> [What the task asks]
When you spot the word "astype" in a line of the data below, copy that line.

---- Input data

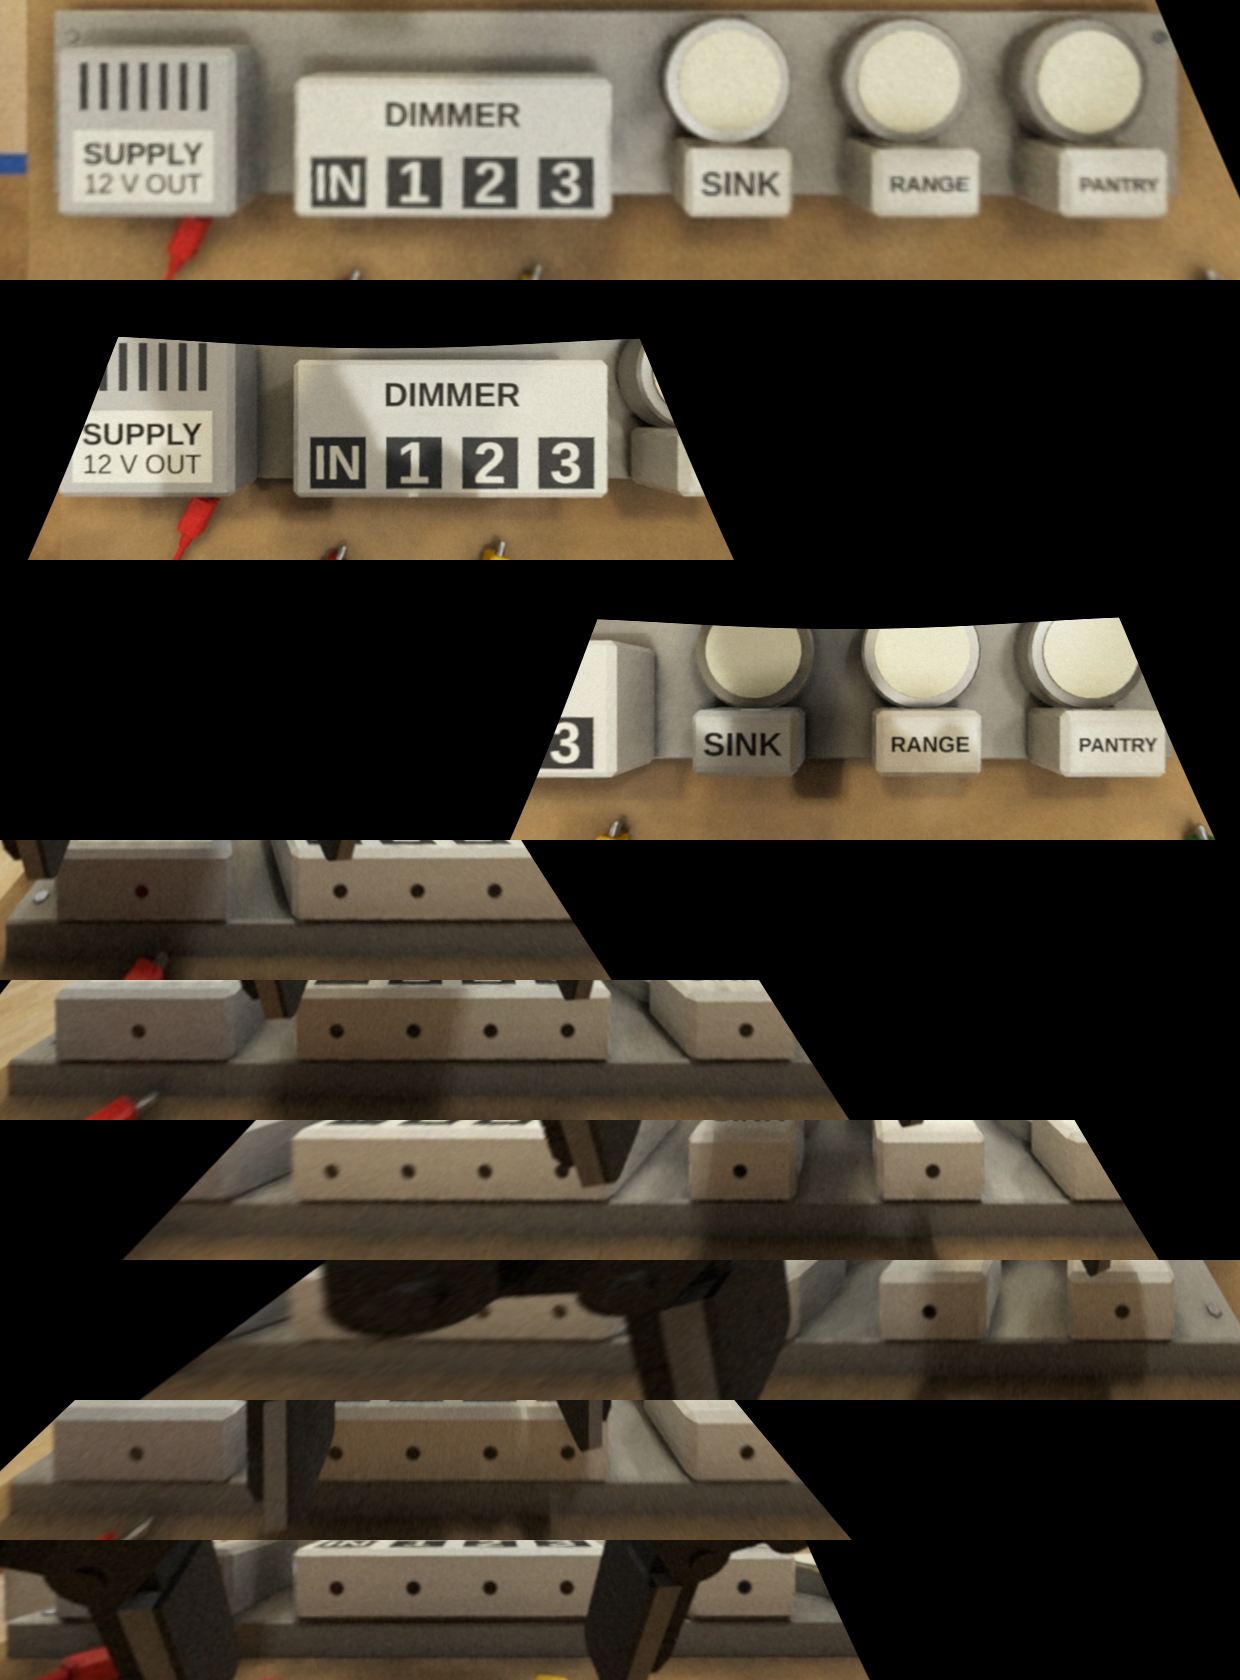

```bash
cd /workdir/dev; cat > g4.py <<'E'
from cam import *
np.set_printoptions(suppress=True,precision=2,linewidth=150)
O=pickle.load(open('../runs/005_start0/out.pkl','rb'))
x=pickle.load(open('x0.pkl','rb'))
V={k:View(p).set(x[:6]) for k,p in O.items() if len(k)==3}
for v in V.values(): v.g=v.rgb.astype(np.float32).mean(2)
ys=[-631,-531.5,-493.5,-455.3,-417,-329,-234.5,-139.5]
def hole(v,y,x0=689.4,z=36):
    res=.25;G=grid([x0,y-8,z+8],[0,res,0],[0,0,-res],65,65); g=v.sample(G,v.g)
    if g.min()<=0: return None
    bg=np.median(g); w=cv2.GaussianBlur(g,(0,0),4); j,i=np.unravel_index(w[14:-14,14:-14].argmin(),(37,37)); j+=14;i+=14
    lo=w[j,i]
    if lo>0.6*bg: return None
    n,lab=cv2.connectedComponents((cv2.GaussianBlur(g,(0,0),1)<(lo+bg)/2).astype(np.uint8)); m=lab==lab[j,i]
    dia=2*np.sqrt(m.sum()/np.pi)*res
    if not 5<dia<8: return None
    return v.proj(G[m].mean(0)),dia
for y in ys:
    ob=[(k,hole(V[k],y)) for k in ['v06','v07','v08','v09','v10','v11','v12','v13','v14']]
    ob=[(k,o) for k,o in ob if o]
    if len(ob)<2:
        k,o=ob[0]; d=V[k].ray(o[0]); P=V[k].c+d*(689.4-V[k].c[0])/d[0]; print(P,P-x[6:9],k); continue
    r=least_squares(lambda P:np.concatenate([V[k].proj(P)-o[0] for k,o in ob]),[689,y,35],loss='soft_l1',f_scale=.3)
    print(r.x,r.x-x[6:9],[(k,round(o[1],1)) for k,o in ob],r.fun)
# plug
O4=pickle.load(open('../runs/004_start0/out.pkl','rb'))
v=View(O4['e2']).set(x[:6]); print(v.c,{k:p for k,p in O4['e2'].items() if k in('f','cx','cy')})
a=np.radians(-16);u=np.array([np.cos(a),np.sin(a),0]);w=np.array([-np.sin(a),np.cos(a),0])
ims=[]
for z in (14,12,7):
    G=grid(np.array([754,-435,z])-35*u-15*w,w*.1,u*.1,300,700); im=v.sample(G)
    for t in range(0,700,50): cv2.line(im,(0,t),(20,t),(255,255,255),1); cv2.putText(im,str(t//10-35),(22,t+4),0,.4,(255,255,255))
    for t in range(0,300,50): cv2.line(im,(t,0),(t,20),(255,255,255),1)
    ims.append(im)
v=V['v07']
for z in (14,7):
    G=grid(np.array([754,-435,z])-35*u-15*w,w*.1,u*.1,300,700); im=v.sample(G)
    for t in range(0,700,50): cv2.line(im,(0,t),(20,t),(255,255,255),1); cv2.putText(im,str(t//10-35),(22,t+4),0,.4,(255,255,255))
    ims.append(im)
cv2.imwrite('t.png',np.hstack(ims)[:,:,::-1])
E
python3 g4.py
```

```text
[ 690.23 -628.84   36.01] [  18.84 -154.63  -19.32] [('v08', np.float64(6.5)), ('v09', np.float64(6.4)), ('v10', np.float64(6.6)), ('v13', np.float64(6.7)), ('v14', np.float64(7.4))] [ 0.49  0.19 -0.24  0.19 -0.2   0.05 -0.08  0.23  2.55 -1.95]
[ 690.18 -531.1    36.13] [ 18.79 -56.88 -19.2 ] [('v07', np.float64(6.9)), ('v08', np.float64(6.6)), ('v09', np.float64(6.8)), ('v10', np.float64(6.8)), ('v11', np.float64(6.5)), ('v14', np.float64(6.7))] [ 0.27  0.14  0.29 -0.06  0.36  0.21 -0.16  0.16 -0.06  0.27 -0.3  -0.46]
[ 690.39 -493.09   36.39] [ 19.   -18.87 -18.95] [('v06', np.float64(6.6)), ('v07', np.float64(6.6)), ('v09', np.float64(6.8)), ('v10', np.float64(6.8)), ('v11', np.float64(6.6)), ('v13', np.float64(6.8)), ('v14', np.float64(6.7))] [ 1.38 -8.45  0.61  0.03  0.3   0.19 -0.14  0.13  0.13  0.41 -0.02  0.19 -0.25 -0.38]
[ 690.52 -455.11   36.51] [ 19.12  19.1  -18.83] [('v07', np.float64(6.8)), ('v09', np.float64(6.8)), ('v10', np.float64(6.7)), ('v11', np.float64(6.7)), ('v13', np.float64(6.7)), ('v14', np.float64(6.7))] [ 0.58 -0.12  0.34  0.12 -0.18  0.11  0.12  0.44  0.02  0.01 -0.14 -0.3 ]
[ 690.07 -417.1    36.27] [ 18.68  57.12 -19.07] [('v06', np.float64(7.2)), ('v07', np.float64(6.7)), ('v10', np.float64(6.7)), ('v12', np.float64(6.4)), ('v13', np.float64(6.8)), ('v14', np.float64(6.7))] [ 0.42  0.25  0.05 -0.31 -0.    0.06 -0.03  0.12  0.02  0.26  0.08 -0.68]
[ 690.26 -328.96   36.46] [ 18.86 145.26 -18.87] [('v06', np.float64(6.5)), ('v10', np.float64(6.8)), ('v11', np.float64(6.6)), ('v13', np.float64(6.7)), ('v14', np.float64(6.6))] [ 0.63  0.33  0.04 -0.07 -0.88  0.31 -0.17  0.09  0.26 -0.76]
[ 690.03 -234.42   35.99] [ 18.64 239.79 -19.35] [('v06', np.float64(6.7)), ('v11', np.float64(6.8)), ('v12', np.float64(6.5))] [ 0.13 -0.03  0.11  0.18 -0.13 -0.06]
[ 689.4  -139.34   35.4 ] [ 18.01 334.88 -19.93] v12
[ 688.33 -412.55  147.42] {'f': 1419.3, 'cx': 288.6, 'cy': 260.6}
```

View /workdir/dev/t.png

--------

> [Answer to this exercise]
for v in V.values(): v.g=v.rgb.astype(np.float32).mean(2)
    n,lab=cv2.connectedComponents((cv2.GaussianBlur(g,(0,0),1)<(lo+bg)/2).astype(np.uint8)); m=lab==lab[j,i]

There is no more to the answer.